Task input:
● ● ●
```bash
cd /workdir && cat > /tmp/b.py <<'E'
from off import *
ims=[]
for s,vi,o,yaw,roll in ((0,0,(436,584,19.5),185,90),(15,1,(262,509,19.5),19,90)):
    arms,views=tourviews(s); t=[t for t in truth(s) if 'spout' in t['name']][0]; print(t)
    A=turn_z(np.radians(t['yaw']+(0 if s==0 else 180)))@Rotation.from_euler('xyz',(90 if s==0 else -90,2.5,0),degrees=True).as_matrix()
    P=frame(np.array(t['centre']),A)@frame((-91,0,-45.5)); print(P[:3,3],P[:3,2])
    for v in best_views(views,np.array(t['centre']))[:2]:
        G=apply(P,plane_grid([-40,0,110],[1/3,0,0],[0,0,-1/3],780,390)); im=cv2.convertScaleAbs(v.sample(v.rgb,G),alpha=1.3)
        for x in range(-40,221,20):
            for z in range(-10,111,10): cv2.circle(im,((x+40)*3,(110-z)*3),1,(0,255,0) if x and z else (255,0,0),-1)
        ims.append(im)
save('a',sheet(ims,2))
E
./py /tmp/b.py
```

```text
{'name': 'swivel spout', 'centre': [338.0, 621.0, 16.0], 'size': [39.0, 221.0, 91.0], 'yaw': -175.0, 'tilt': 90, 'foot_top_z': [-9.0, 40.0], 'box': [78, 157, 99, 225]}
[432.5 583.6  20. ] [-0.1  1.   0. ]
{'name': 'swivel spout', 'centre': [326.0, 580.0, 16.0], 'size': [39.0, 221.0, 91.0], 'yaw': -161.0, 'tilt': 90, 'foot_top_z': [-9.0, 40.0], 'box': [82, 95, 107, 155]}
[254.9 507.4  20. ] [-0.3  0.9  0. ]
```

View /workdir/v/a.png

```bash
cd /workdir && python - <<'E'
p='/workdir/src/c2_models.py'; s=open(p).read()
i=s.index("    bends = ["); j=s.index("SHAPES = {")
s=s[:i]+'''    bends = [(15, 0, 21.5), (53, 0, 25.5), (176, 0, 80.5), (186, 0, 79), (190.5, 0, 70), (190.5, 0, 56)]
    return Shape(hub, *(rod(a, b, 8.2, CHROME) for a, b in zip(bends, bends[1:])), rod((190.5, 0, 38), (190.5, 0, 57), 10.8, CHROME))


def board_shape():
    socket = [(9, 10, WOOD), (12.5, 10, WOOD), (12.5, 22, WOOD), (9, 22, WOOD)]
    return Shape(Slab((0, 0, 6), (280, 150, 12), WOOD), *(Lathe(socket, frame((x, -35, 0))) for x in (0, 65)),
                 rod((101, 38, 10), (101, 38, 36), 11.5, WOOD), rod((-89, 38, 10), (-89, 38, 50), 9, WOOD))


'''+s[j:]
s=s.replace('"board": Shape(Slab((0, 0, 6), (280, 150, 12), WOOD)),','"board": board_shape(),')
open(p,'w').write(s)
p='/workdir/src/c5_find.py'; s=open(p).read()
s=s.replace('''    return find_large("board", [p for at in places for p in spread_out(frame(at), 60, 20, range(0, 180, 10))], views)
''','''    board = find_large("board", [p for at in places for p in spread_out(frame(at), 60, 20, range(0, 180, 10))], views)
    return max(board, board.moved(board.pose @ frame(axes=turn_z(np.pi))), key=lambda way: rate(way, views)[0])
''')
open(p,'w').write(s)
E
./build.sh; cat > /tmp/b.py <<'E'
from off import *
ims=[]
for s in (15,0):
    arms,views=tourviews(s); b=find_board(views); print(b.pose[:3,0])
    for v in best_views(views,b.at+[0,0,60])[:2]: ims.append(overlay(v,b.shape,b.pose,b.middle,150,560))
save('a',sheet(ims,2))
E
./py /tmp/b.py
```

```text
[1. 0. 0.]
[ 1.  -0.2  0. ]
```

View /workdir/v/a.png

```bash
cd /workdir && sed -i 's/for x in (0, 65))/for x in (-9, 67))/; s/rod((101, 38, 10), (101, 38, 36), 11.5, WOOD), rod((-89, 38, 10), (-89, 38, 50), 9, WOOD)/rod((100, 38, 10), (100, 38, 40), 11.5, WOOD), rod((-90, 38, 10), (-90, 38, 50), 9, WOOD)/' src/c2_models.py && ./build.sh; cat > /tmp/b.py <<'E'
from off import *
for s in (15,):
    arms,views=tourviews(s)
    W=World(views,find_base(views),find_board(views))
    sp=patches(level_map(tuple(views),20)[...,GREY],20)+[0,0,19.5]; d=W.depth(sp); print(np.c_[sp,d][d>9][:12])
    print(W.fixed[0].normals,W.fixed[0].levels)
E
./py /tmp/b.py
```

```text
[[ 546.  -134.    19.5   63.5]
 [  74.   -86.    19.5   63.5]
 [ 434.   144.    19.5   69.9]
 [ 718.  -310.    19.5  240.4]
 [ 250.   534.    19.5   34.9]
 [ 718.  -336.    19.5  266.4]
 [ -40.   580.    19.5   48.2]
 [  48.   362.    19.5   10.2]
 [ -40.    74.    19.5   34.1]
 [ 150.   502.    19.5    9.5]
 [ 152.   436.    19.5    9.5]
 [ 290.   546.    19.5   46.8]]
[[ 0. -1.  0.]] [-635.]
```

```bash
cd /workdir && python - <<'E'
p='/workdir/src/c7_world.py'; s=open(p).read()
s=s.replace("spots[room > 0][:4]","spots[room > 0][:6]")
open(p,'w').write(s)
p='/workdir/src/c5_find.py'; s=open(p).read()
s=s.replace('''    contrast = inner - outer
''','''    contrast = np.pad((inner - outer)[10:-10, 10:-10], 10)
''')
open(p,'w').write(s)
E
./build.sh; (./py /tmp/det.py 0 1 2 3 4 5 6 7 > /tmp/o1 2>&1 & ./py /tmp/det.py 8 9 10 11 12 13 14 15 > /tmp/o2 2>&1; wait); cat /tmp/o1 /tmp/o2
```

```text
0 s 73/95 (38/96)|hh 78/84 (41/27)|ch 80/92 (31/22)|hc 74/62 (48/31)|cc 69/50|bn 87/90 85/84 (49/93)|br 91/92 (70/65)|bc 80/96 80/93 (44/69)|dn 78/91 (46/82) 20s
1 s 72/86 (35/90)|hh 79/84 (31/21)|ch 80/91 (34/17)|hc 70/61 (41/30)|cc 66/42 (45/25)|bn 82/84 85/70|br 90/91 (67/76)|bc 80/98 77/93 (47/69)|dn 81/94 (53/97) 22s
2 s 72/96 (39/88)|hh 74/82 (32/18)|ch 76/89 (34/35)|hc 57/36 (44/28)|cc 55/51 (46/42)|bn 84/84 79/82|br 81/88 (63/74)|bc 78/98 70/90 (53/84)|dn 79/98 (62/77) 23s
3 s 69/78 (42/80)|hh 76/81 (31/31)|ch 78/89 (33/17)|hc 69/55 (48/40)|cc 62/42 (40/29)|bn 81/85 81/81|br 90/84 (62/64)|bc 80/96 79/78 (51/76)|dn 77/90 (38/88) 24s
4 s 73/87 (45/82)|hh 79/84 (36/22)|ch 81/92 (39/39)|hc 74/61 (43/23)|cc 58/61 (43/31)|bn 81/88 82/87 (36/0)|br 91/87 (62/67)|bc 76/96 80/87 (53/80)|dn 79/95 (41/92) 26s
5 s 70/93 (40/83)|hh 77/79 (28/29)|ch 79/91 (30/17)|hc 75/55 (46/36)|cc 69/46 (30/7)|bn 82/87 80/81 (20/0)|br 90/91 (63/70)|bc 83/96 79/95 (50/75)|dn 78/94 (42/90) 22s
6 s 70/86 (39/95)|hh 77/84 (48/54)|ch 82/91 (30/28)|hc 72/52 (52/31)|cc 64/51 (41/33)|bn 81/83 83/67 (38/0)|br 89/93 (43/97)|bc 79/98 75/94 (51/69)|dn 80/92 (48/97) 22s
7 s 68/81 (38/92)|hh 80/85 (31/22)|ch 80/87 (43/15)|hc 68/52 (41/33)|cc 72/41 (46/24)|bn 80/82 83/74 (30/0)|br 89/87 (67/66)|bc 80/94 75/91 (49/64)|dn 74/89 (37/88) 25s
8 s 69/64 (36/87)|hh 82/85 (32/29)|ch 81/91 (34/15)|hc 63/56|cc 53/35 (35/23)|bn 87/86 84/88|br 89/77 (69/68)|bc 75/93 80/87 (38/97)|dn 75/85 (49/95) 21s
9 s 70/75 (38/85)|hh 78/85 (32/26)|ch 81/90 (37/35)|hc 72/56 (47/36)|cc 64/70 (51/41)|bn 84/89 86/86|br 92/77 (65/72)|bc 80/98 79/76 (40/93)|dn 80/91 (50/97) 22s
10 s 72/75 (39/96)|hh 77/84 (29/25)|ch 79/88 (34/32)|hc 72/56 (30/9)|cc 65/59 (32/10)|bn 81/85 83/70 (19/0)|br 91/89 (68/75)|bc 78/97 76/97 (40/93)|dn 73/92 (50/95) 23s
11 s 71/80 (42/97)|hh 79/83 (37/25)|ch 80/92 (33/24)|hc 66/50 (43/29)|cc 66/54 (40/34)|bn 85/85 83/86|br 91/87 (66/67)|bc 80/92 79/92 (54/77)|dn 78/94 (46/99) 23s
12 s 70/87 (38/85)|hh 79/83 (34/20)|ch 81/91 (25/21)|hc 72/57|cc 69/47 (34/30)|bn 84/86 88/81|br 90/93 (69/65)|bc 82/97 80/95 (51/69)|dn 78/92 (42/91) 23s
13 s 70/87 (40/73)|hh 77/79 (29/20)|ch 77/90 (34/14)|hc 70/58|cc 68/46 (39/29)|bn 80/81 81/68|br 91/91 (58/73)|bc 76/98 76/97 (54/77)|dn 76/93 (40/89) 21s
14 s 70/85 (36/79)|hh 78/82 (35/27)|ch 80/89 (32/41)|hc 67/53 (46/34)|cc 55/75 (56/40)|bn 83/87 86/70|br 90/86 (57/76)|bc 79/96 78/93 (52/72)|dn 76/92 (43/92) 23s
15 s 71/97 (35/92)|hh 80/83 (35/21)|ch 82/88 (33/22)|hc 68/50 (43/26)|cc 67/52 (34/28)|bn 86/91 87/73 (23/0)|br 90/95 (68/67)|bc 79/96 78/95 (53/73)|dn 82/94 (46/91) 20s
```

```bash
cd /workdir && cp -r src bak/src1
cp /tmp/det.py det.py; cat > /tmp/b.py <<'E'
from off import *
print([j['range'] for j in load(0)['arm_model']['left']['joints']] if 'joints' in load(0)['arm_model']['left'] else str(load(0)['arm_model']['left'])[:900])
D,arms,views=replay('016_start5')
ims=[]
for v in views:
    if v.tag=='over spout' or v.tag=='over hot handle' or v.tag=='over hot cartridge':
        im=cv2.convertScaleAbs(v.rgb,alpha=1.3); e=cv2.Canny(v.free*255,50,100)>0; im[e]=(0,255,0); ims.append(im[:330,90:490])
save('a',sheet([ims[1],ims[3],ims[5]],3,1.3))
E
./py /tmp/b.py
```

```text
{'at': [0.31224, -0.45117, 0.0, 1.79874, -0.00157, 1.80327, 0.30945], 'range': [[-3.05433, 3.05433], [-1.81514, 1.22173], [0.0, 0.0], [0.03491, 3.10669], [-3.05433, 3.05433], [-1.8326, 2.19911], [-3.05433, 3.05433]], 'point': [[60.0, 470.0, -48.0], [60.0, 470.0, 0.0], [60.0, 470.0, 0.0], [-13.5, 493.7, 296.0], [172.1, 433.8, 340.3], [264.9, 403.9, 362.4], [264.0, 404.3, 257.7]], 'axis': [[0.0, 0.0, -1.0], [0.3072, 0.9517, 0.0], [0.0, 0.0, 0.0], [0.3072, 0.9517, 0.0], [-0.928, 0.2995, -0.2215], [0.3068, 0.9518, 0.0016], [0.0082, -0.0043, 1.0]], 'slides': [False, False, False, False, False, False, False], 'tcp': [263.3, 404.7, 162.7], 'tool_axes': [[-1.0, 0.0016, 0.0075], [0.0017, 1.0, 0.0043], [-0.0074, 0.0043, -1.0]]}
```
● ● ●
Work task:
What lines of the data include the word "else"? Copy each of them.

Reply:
    A=turn_z(np.radians(t['yaw']+(0 if s==0 else 180)))@Rotation.from_euler('xyz',(90 if s==0 else -90,2.5,0),degrees=True).as_matrix()
            for z in range(-10,111,10): cv2.circle(im,((x+40)*3,(110-z)*3),1,(0,255,0) if x and z else (255,0,0),-1)
print([j['range'] for j in load(0)['arm_model']['left']['joints']] if 'joints' in load(0)['arm_model']['left'] else str(load(0)['arm_model']['left'])[:900])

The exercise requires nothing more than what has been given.